他的反映性很锐敏很强烈,有时爱好夸夸其谈,不叫他发表意见是很困难的。他对待他认为错误和恶劣的思想和行动,不避免使用难听刺耳的语言,但在我们相处的日子,他从来也没有对同志或对同志写的文章,运用过虚构情节或绕弯暗示的“文艺”手法。在延安我们相处的那一段日子里,他很好说这样两句话:“你走你的阳关道,我走我的独木桥。”有时谈着谈着,甚至有时是什么也没谈,就忽然出现这么两句。邵子南同志是很少坐下来谈话的,即使是闲谈,他也总是在屋子里来回走动着。这两句话他说得总是那么斩钉截铁,说时的神气也总是那么趾高气扬。说完以后,两片薄薄的缺乏血色的嘴唇紧紧一闭,简直是自信到极点了。我不知道他为什么好说这样两句话,有时甚至猜不出他又想到什么或指的是什么。作为精辟的文学语言,我也很喜欢这两句话。在一个问题上,独抒己见是好的;在一种事业上,勇于尝试也是好的。但如果要处处标新立异,事事与众不同,那也会成为一种虚无吧。邵子南同志特别喜爱这两句话,大概是因为它十分符合他那一种倔强的性格。他的身体很不好,就是在我们都很年轻的那些年月,也可以看出他的脸色憔悴,先天的营养不良和长时期神经的过度耗损,但他的精神很焕发。在那年夏天,我们初次见面的时候,他留给我的印象是:挺直的身子,黑黑的头发,明朗的面孔,紧紧闭起的嘴唇。灰军装,绿绑腿,赤脚草鞋,走起路来,矫健而敏捷。这种印象,直到今天,在我眼前,还是栩栩如生。他已经不存在了。
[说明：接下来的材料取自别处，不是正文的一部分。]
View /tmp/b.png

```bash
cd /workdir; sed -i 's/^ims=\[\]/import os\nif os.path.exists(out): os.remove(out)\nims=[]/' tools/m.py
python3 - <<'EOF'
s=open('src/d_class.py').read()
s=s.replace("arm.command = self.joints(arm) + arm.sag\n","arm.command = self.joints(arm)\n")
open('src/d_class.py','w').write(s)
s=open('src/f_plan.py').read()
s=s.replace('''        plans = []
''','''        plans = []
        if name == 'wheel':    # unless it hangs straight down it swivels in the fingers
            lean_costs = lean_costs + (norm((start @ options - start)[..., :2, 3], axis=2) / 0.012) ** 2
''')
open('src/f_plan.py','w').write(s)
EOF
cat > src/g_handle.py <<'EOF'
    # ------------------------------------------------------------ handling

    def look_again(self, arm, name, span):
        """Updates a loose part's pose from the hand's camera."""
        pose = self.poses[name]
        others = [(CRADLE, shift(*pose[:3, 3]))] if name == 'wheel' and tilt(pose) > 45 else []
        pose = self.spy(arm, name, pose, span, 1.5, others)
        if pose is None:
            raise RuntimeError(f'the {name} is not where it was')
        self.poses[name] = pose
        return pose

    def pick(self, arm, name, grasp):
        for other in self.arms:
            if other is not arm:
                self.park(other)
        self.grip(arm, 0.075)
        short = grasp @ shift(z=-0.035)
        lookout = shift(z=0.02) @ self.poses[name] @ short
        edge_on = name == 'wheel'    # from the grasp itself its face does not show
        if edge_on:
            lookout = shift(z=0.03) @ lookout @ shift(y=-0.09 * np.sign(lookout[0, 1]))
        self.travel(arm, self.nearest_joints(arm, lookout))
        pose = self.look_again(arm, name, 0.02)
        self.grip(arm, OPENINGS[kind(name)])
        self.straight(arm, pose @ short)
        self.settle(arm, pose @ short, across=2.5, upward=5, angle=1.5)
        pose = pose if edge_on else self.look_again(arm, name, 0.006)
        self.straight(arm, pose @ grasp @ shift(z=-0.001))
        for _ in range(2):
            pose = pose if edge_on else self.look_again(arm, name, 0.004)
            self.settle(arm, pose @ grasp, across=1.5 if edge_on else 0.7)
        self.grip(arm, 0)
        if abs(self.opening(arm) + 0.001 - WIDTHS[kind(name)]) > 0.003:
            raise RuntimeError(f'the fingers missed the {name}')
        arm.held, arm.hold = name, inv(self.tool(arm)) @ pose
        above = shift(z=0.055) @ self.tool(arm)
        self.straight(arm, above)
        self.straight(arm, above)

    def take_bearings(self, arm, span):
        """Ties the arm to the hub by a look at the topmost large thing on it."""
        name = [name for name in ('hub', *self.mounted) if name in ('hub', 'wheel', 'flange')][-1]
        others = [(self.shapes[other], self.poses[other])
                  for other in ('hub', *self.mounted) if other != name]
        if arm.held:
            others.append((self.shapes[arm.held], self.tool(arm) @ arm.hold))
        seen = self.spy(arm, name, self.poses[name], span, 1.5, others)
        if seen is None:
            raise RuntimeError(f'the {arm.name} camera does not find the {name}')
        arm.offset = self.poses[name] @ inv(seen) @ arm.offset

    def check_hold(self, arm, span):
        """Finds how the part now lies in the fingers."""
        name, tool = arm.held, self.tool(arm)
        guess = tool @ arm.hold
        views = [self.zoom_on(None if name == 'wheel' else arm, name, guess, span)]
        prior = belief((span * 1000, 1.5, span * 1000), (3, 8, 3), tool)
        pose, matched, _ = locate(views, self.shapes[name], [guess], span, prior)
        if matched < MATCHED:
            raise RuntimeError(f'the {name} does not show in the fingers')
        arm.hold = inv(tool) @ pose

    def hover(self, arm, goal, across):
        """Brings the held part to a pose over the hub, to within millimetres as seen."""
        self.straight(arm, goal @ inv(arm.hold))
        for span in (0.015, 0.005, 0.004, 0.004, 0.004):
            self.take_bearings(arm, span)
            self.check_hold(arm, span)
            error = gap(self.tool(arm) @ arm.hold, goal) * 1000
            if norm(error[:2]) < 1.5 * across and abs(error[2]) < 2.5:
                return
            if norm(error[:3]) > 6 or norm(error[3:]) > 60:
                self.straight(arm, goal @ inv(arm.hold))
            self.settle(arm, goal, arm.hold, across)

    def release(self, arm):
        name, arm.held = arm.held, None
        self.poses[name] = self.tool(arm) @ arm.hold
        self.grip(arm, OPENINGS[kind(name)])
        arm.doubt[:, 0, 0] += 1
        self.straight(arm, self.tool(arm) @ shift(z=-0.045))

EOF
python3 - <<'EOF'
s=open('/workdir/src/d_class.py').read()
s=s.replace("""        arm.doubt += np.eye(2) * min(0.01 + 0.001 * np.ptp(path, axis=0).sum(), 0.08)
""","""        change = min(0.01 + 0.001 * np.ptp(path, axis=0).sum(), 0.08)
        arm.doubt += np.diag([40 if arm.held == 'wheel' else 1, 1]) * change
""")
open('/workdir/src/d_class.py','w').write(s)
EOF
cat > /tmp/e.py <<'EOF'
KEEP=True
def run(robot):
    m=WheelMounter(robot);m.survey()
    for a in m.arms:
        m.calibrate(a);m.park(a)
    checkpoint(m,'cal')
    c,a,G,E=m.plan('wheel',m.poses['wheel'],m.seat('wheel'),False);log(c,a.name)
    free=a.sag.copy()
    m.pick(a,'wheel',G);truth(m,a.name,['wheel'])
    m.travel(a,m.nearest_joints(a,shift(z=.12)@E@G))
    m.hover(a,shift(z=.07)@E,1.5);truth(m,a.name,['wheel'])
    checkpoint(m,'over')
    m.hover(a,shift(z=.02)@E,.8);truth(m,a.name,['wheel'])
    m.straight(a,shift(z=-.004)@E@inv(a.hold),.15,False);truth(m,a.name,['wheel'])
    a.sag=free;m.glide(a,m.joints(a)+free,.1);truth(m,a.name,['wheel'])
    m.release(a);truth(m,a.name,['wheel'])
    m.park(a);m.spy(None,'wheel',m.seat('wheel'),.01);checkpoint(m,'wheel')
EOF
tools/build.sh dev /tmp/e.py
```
关于邵子南同志,我不了解他的全部历史,我总觉得,他的死是党的文艺队伍的一个损失,他的才华灯盏里的油脂并没枯竭,他死得早了一些。因为我们年岁相当,走过的路大体一致,都是少年贫困流浪,苦恼迷惑,后来喜爱文艺,并由此参加了革命的队伍,共同度过了不算短的那一段艰苦的岁月。在晋察冀的山前山后,村边道沿,不只留有他的足迹,也留有他那些热情的诗篇。村女牧童也许还在传唱着他写的歌词。